On Sept. 29, the University of Indianapolis joined CollegeWell’s Private College 529 Plan, which provides families the opportunity to start contributing to their future college student’s tuition at the college’s current tuition rate.
“What it’s intended to do is to protect students’ families from rising costs of higher education by buying in at the current price,” UIndy’s Executive Vice President of Finance and Administration Rick Graycarek said.
According to CollegeWell, when a family starts contributing to a fund, the money is saved in a tuition certificate, allowing a certain percentage of tuition to be prepaid even if the college’s tuition increases over the years. If a family pays $10,000 in 2025, and that equates to 25% of their child’s future tuition, when the child actually goes to college in 2035, 25% of their tuition is paid for, regardless of tuition increases.
“It’s just another tool to help students and their families afford college at UIndy,” Graycarek said. “It’s a win-win.”

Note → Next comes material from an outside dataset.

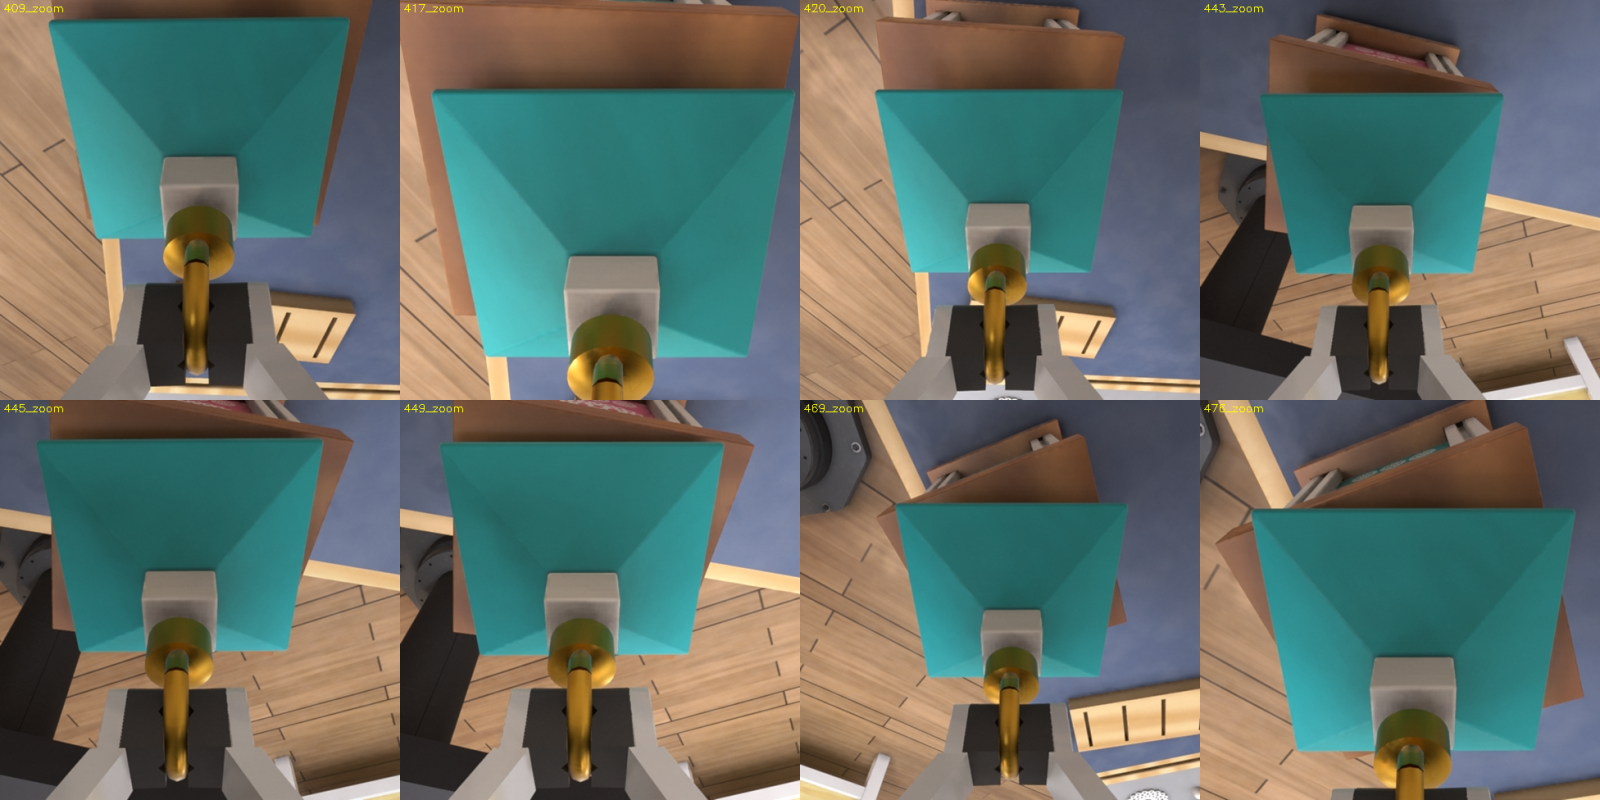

Graycarek said this plan is available to anyone, even those who started contributing to a tuition certificate before UIndy was a member. He further explained that families can contribute at any time, and contributions can be recurring. CollegeWell says the initial contribution must be at least $25, but contributions can be made annually, quarterly, monthly or with just one lump sum.
President Tanuja Singh said UIndy’s decision to join this plan was largely due to the recent conversations about the increasing cost of higher education.
“If you’ve been watching the news and things, everybody’s talking about the higher cost of higher education,” Singh said. “What this plan does is to allow people to have a degree of risk averseness, but also a level of comfort that they are investing in their students’ education now, and that cost escalation would not be an issue for them as and when their student goes to the university.”
Singh explained this plan has minimal risk for the university and is designed to benefit students. Graycarek confirmed that there are no additional costs to students other than the money they choose to contribute to their tuition certificates. There is also no cost to the university; the plan simply helps families invest early so that they are not as heavily affected by increasing college tuition.
CollegeWell says tuition certificates are tax-deferred and they can be used at any member college as long as they are held for at least 36 months prior. There are no state residency requirements, and if a student with a tuition certificate decides not to go to college, their certificate can be used for another beneficiary or refunded.
Singh said that joining this plan is an investment as UIndy must honor these tuition certificates despite fluctuations in tuition. However, she is confident that this investment will become more valuable over time as it brings in more students.
“They [prospective families] have to make the investment now, but other than making this very systematic investment now, there are really no downsides to it,” Singh said. “Of course, the downside for the university may be if the markets are performing significantly worse than what we expected, but if it’s over time, markets perform. You know, they might not perform well in a year, but over time, the markets perform better. So that’s a minor risk, but we weighed in all the risks as well as the opportunities, and we felt it was worth investing in.”